Research Roundup: Deep sea crustaceans and cancer treatments, freeze drying organs for later transplantation and more!

Welcome to this week’s Research Roundup. These Friday posts aim to inform our readers about the many stories that relate to animal research each week. Do you have an animal research story we should include in next week’s Research Roundup? You can send it to us via our Facebook page or through the contact form on the website.

• Tissue that has been freeze-dried and then re-hydrated was successfully transplanted for the first time using sheep. The researchers at Leibniz Research Labs for Biotechnology and Artificial Organs in Germany freeze-dried the heart valves of sheep. These can be stored almost indefinitely in airtight containers at room temperature (rather than needing to be kept in cold storage). The tissue was then re-hydrated and transplanted into another sheep. These researchers think that that this process can also easily be applied to other organs. Published in Acta Biomaterialia.

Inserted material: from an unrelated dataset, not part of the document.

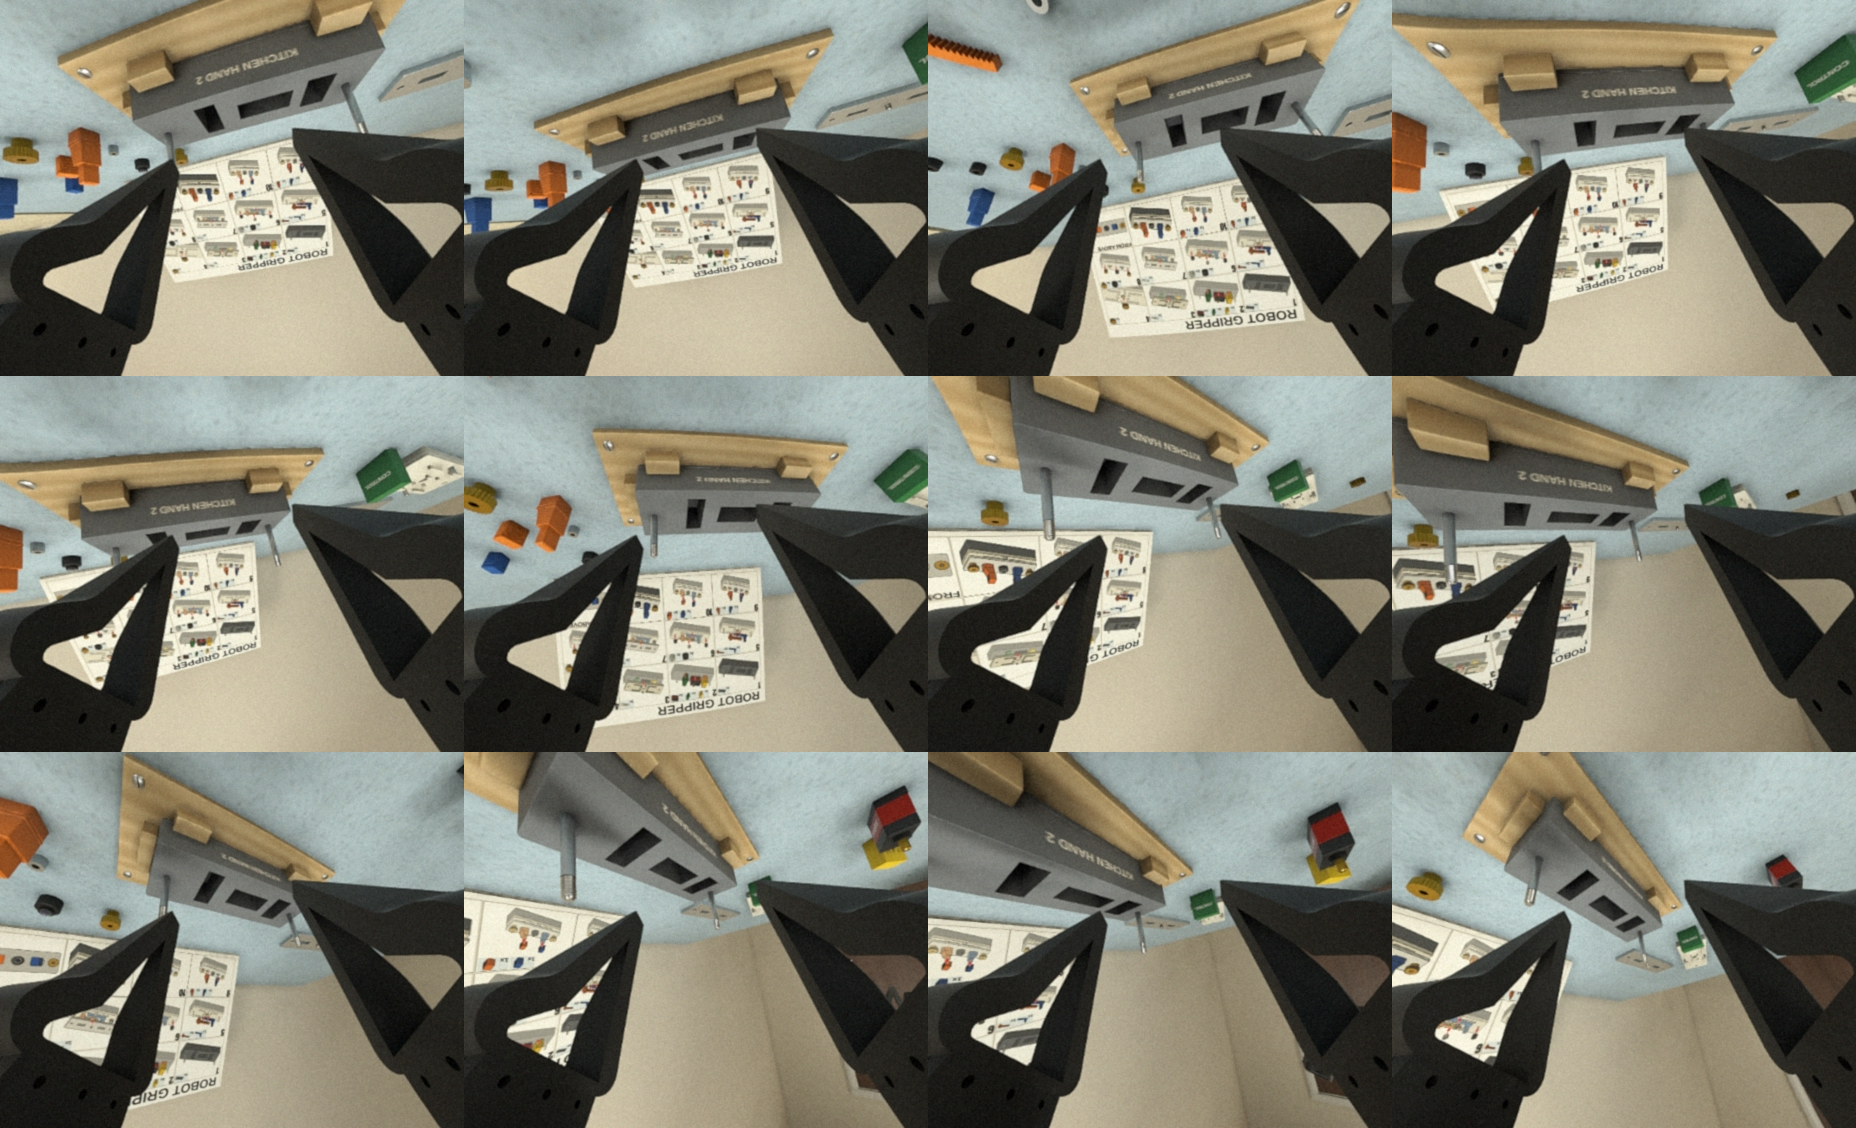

• Cracking the Brain’s Enigma Code. Researchers are working to decode neural signals into movements as a way to advance brain-controlled prosthetic devices. Dr. Eva Dyer wanted to find out if cryptography could be used to decode neural signals into movements. She worked with three monkeys to gather the data needed for her proposed decoder. The monkeys were trained to perform specific actions while their neural activity was measured. The study results showed that the new decoder only required general statistics about movements, versus the very detailed data needed by traditional decoders, and could effectively predict movements. They also found that movement patterns from one monkey was also able to be applied to that of another monkey, which is not currently possible with current decoders. Since movements are often similar across animals and people, Dyers team is hopeful that this may be able to reduce the time and effort involved in collecting meticulously detailed movement data. This study was published in Nature Biomedical Engineering.

• A gene therapy has allowed mice with Type I diabetes to temporarily produce insulin. Insulin is ordinarily created by beta-cells in the pancreas. Scientists at the University of Pittsburgh Medical School used a adeno-associated virus to induce pancreatic alpha cells to produce the insulin. The mice thrived for four months before an immune reaction destroyed those insulin-producing cells. The research was published in Cell Stem Cell.

• Deep sea creatures provide a guiding light in the quest to develop cancer therapies. Researchers use the bioluminescence properties of deep sea shrimp and other crustaceans to develop an inexpensive, effective test to determine cell death when testing immunotherapies. A team of scientists at the Keck University of Southern California Keck School of Medicine treated cancer cells with luciferase, the enzyme responsible for how these species “glow.” When a cell with luciferase cell dies, the enzyme leaks out of the cell causing it to illuminate. This allowed researchers to identify the death of a single cell after treatment with an immunotherapy agent in just thirty minutes. The rapid results and inexpensive test will save time and money leading to expedited treatments for patients. Published in Scientific Reports.

• Once-a-week pill for HIV shows promise in animals. A team of researchers work with pigs to develop a slow-release mechanism to deliver HIV drugs. Giovanni Traverso, of Massachusetts Institute of Technology and Brigham and Women’s Hospital, said: “We wanted to come up with a system to make it easier for patients to stick to taking their treatments. The mechanism is taken as a regular pill but once it reaches the stomach, a star-shaped device unfolds and begins to slowly release the medication. More studies are needed in other species such as nonhuman primates to confirm its effectiveness and safety. Clinical trials for the mechanism may begin within the year with researchers hopeful to begin clinical trials that include the HIV medication in two years. Preliminary studies are also evaluating its use for other diseases such as malaria. This study was published in Nature Communications.